When Tess was introducing the professional dancers, people were being described as ‘ITALIAN BALLROOM CHAMPION’ and ‘WORLD LATIN CHAMPION’ and Janette just got ‘Two-Time Winner of the Strictly Christmas Special.’
Don’t tell me this show doesn’t do bathos.
Janette’s trophy cabinet might be a bit sparse but she’s the loveliest Strictly pro and will take good care of earnest young Will.
Anneka Rice and Kevin
Anneka is too much of a lefty to dance with casual racist Anton DuBeke. Kevin is in trouble for being a homewrecker, plus he won last year so he’s stuck with Rice.
Kev will do his best to be a gent but so far all I’m sensing is panic behind the eyes.
Dev Griffin and Diane
This image sums up a real low for the Strictly costume department.
The only good thing about Diane’s hair colour is the sweet relief we’ll all feel when she finally lets 2009 go and ditches it.
The fact Dev’s been paired with her indicates he’s also a ‘professional nutcase’ so this should be a match made in eyeroll heaven.
Viscountess Something and Aljaž
You just get the feeling that these two are going to get a lot of technical feedback regarding what a ‘beautiful lady’ the Viscountess is.
Being one of those sure does hide a multitude of sins doesn’t it?
It’s actually pretty depressing that Strictly gets away with blatantly objectifying women when they don’t have a natural flair for wiggling.

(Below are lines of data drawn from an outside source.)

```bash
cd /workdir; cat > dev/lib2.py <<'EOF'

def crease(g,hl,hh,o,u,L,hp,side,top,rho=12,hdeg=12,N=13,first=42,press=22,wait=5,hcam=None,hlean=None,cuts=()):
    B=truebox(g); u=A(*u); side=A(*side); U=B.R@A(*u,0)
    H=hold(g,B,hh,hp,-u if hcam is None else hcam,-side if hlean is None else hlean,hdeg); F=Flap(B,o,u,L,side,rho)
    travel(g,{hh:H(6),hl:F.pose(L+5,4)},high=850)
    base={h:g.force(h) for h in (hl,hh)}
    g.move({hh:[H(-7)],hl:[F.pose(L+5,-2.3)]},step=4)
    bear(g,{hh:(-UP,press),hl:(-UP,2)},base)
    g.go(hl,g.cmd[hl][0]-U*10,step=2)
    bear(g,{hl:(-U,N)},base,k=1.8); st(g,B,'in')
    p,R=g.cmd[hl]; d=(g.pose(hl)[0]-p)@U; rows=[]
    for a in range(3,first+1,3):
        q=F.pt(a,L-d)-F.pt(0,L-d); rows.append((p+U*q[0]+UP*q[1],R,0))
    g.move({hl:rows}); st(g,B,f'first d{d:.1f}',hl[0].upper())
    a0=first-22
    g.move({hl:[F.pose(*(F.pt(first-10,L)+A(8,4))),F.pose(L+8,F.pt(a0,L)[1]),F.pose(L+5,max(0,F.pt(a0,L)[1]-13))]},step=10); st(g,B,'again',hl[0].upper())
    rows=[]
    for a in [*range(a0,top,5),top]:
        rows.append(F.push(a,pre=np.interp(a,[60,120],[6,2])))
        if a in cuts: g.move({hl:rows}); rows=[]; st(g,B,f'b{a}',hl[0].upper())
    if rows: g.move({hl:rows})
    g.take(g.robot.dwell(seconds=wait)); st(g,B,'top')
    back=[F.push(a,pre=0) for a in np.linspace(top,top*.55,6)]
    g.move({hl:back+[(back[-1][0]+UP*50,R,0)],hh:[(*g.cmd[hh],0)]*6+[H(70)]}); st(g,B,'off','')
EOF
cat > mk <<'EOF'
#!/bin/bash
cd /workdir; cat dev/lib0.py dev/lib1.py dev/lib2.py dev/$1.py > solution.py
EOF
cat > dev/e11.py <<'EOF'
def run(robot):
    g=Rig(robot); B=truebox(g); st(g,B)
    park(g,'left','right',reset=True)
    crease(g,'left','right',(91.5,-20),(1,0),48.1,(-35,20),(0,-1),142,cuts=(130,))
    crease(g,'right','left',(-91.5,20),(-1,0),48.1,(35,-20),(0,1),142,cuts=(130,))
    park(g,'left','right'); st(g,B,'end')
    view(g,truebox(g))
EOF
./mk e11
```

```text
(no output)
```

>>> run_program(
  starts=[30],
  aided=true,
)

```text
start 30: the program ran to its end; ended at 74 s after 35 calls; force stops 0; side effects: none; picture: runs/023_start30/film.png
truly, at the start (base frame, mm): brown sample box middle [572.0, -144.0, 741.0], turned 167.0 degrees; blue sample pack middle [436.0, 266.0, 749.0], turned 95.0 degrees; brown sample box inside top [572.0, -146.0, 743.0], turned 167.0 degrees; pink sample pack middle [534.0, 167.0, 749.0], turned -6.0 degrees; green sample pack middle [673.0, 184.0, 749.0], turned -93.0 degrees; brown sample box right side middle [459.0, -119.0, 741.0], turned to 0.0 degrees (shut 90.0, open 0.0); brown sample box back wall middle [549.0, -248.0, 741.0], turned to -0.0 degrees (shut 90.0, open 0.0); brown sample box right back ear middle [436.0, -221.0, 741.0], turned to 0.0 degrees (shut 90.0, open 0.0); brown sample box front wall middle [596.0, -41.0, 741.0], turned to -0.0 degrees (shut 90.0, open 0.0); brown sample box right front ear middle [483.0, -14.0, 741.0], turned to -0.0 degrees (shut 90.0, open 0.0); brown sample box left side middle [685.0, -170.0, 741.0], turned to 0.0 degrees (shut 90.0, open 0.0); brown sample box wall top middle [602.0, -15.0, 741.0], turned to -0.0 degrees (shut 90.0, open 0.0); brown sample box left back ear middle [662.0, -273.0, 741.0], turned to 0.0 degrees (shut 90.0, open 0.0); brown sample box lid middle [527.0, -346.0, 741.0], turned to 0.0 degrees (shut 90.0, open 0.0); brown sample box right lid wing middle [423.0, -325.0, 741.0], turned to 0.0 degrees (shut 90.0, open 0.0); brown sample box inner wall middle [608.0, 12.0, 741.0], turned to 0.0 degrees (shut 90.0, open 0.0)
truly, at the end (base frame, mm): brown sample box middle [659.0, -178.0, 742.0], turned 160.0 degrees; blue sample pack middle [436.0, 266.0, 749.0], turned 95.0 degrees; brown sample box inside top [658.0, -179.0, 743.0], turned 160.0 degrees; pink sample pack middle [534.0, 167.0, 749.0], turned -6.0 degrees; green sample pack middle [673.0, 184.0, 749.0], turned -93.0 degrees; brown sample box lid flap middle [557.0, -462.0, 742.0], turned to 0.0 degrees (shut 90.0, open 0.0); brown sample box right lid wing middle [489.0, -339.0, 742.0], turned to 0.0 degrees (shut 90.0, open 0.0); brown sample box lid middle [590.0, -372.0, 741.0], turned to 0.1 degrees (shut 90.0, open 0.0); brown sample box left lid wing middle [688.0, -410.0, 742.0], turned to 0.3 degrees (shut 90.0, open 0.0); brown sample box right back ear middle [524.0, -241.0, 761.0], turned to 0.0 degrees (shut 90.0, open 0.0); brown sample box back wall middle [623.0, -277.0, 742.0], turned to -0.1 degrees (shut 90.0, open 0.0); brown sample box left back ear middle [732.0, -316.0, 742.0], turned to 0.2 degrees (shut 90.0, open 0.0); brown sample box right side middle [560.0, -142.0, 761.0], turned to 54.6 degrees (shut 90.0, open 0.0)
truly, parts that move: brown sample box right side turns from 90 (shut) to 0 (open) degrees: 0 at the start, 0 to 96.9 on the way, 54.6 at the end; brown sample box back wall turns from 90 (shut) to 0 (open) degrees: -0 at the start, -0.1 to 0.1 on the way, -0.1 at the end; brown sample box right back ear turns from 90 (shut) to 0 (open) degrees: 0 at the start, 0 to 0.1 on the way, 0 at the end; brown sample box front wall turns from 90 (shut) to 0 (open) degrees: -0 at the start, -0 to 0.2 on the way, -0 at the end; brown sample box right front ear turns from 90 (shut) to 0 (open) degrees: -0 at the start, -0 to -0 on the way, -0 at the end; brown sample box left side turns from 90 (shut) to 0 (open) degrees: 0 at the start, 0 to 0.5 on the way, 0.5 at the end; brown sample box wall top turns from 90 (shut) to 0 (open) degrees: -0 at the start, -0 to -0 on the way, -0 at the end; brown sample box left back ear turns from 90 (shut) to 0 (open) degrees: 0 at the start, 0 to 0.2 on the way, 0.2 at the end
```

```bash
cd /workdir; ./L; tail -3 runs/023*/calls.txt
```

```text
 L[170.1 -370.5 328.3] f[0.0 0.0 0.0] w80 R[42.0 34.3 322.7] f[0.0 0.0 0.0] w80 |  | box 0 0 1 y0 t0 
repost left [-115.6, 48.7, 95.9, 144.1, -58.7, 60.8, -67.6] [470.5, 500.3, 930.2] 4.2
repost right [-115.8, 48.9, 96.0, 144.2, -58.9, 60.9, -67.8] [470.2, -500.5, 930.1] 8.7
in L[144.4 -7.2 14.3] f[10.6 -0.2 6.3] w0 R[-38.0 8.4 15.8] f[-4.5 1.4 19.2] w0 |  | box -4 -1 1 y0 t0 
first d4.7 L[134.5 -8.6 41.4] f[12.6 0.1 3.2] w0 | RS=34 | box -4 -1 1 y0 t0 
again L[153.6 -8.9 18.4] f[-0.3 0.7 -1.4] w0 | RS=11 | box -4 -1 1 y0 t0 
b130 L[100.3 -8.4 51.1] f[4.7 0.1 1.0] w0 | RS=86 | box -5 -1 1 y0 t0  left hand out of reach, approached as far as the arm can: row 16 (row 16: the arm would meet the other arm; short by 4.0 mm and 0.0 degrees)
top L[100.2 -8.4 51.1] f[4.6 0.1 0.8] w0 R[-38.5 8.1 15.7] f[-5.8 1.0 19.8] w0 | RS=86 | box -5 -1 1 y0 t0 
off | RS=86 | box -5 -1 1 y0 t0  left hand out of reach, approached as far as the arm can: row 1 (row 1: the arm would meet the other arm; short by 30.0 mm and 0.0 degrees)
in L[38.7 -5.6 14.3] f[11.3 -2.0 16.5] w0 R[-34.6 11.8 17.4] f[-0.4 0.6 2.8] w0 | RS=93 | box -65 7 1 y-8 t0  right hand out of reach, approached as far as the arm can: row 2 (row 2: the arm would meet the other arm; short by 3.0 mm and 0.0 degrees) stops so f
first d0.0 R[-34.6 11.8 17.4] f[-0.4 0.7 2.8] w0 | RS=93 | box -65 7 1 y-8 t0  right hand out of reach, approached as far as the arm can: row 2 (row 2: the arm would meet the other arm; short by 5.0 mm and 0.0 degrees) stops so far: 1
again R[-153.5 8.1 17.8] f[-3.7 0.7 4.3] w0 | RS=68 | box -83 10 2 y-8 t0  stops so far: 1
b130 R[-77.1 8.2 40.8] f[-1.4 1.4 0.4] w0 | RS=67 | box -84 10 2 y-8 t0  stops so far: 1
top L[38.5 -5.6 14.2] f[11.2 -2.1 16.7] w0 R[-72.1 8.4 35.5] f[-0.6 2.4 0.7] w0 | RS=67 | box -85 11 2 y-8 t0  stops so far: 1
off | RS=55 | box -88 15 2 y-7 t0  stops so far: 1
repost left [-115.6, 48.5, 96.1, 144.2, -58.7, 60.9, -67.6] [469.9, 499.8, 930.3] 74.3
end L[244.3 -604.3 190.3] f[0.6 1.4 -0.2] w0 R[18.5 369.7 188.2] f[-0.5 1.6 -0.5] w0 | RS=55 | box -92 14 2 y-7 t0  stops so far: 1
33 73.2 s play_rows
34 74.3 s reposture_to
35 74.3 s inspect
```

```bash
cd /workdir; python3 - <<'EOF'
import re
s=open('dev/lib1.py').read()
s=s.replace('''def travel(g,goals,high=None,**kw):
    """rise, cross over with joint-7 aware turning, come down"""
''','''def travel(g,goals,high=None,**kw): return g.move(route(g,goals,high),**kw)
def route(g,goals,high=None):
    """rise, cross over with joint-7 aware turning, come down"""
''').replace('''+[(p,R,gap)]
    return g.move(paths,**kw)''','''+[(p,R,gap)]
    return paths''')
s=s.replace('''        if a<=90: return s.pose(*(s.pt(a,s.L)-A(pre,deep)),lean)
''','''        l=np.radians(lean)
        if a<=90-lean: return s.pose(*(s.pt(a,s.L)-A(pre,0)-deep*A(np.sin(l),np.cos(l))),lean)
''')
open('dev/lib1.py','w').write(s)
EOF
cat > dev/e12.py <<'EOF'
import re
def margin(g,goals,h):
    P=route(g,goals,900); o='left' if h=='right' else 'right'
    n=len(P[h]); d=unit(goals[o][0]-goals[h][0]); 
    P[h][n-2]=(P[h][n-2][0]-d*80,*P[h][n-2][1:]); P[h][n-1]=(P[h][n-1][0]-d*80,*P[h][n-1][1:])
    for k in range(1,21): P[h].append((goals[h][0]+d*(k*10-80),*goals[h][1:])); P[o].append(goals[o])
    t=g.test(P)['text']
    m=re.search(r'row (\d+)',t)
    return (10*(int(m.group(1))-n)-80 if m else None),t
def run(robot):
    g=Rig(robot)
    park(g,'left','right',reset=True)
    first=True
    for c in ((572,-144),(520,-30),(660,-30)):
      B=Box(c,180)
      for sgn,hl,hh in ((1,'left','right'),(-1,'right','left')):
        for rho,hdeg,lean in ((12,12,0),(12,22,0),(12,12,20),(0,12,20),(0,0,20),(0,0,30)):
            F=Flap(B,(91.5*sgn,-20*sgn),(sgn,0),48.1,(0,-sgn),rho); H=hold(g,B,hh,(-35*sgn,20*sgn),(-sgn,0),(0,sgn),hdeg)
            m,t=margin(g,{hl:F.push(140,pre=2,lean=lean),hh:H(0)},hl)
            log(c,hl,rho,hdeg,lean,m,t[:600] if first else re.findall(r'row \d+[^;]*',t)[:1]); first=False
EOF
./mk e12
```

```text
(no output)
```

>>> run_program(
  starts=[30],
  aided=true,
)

You won’t catch the judges shouting AT LEAST YOU’RE A STONE COLD FOX at clompy-footed football blokes or wobbly male Olympians. (Although actually I wouldn’t put it past the randy terrier that is Bruno Tonioli.)
Kelvin Fletcher & Oti
I’m far too busy mourning the loss of Jamie Laing to care, but based on Kelvin’s Dairylea triangle torso and winning smile, he’s probably not gona be the one to provide Bruno with an opportunity to gloss over iffy footwork with bicep compliments.
Emma Barton and Anton
Anton du Beke is the least endearing person in showbusiness and Emma from Eastenders, (whether she’s sporting a sequinned tabard or not) is off my list by association.
Apart from the fact I’ve never forgiven Anton for using the P word in relation to the signature Strictly fake tan (trying to wean myself off cancel culture so I won’t go on about it) he’s also obsessed with ‘hilariously’ lamenting the collection of ostensibly older/less talented women he’s been ‘charitable’ enough to dance with, and the general trauma it’s brought him.
It’s good to see the rickety old hypocrite dancing with someone younger this year, but anyone who gets paired up based on chemistry with du Beke must have a taste for hackneyed cliches and the smell of must. And for that I judge them.
Just to clarify, I love old white men as much as the next crypto-chauvinist, Len Goodman and dear old Brucie being prime examples, but Anton is just a bit of a wrong’un isn’t he. End of rant.
and finally… Michelle Visage & Giovanni
I predicted this coupling and am expecting a disco-ball-shaped medal in the post any day now.
OK fine, it was pretty foxtrotting obvious that a woman with a diamond tattooed between her taters would be set up with a man whose bicep reads: ‘Nato per vincere’.
Cento per cento my favourites and a genuine possibility that this year Giovanni’s arm will come true.